A segunda prisão veio quando Rita já estava meio de saco cheio, um tanto cansada. O ano era 2012 e ela havia lançado seu último trabalho de canções inéditas — gravado em estúdio durante nove anos. O álbum Reza foi tema de novela com a música-título: uma debochada oração que pede “Deus me perdoe por querer/ Que Deus me livre e guarde de você”. Rita já estava cheia. Anunciou que iria parar. Seu último show seria, então, em Sergipe, na cidade de Barra dos Coqueiros, e acabou no melhor estilo Rita Lee: presa por desacatar a autoridade da Polícia Militar local que importunava o público, segundo ela.
“Eu sou do tempo da ditadura, você pensa que eu tenho medo, porra! Venha aqui! Eu sou mulher. Mulher, queridos!”, disse Rita ao ser presa, em 2012. Ela viria a se apresentar mais uma vez, em janeiro de 2013, em São Paulo.

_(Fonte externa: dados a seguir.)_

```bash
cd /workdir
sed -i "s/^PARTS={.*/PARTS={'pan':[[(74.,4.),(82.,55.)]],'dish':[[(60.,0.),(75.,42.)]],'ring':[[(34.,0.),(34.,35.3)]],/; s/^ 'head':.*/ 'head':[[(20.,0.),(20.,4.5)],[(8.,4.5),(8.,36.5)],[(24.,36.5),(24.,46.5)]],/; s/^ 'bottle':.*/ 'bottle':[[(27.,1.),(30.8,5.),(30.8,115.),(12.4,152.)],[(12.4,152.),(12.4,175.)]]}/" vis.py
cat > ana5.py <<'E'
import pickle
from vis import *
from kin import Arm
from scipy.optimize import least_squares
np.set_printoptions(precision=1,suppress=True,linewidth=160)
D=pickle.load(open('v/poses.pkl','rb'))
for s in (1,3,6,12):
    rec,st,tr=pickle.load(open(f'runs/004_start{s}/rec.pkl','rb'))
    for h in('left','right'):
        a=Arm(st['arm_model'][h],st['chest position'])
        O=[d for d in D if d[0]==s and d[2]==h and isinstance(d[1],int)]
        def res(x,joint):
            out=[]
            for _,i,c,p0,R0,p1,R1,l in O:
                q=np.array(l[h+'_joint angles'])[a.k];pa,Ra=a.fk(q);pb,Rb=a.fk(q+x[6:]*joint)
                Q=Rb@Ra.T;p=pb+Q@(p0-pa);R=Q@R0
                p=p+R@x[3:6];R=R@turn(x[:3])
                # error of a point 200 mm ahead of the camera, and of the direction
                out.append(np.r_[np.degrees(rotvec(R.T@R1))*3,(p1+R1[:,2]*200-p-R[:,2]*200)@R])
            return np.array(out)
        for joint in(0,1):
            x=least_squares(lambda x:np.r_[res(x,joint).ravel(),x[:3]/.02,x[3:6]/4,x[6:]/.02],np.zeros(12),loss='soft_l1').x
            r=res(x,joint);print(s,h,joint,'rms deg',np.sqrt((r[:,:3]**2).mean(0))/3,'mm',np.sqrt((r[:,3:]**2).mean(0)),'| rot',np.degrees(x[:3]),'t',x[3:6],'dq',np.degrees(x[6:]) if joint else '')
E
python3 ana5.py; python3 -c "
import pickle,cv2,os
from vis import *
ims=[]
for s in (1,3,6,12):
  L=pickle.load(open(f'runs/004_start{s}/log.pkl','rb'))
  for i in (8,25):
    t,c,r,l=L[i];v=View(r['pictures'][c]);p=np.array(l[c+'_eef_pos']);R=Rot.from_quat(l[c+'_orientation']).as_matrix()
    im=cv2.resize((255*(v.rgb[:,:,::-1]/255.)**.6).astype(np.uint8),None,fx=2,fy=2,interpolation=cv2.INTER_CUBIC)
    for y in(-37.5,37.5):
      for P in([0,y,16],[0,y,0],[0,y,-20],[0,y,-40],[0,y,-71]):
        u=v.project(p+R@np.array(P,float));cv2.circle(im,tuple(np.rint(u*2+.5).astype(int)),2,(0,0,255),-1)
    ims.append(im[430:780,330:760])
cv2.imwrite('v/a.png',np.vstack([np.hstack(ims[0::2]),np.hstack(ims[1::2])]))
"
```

Ela própria se definia como um “desacato à autoridade masculina” e rejeitava, desde criança, que pudessem dizer a ela o que fazer só por ter nascido mulher. Suas memórias estão registradas não só nos vídeos de entrevistas e performances ao longo da carreira, mas sobretudo na autobiografia que escreveu em parceria com o jornalista Guilherme Samora, lançada em 2016 pela Globo Livros. No livro, divaga sobre o avançar da idade: “Quando dizem que a idade está na cabeça, meu fígado e minha coluna dão uma risadinha sarcástica. Mulheres têm a idade que merecem, homens serão sempre crianças”. Em 22 de maio, a editora lançará Outra autobiografia. A obra narra os últimos três anos de vida de Rita e alcançou o topo dos mais vendidos da Amazon na pré-venda, em março.
Lendo sua história, a impressão é que, ainda criança, ela inventou um outro mundo possível — onde não havia muitos impossíveis. Esse seu universo, o universo Lee, prevaleceu sempre: na vida, no palco, apresentando programa de TV, dando entrevistas. Nos shows e em casa. Porra louca. Irreverente. Original. Quebrou os tijolos que estavam em seu caminho desde que nasceu, não os aceitou. À sua maneira, colocou-se intrínseca à história do país, como cidadã, artista e crítica, e obrigatória no repertório da música brasileira.
A escritora e poeta Bruna Beber reflete sobre o que se impõe com a obra de Rita Lee, a descoberta do público diante de suas canções: “Com Rita Lee somos a descoberta dela. Sinto que sou permanentemente descoberta por ela. Pois sua obra nos considera como astros, porque nos olha com atenção e humor, e assim não para de nos transformar, quase sempre no que somos”. A escritora falou com a Quatro Cinco Um ressaltando a aura de liberdade que Rita Lee instaurou com sua obra, liberdade e coragem: “Rita Lee nos libera pela coragem, por isso nos independe com a franqueza e o charme, e, ao nos dizer cafonas, ridículos, pedestres, é só mais uma lição de compreensão, uma volta em torno de seu Sol para agradecer o poder e a luz que ela nos dá”.
Padroeira da liberdade
Tanto a obra quanto a vida de Rita Lee formam uma crônica que atravessa seis décadas de história do país. A artista sempre quis ser lembrada — e será — como uma espécie de padroeira da liberdade, um símbolo que entusiasmasse outras mulheres. Na explosão do rock paulistano, juntou-se ao movimento tropicalista e integrou uma das mais importantes bandas da música brasileira: Os Mutantes. Com “Panis et Circenses”, hoje um clássico de Gil, que “descobriu” o grupo, e de Caetano Veloso, a franzina sardenta Rita aparecia ao lado de Arnaldo Baptista e Sérgio Dias como um trio psicodélico na televisão brasileira, aquele incômodo na sala de jantar. A música foi lançada em plena ditadura militar no Brasil, em 1968, em forte crítica à estrutura social da época — e atualíssima. Seus dias de Mutantes não durariam muito. Rita conta que foi expulsa. Chorou e decidiu seguir carreira, mesmo “sem culhões”.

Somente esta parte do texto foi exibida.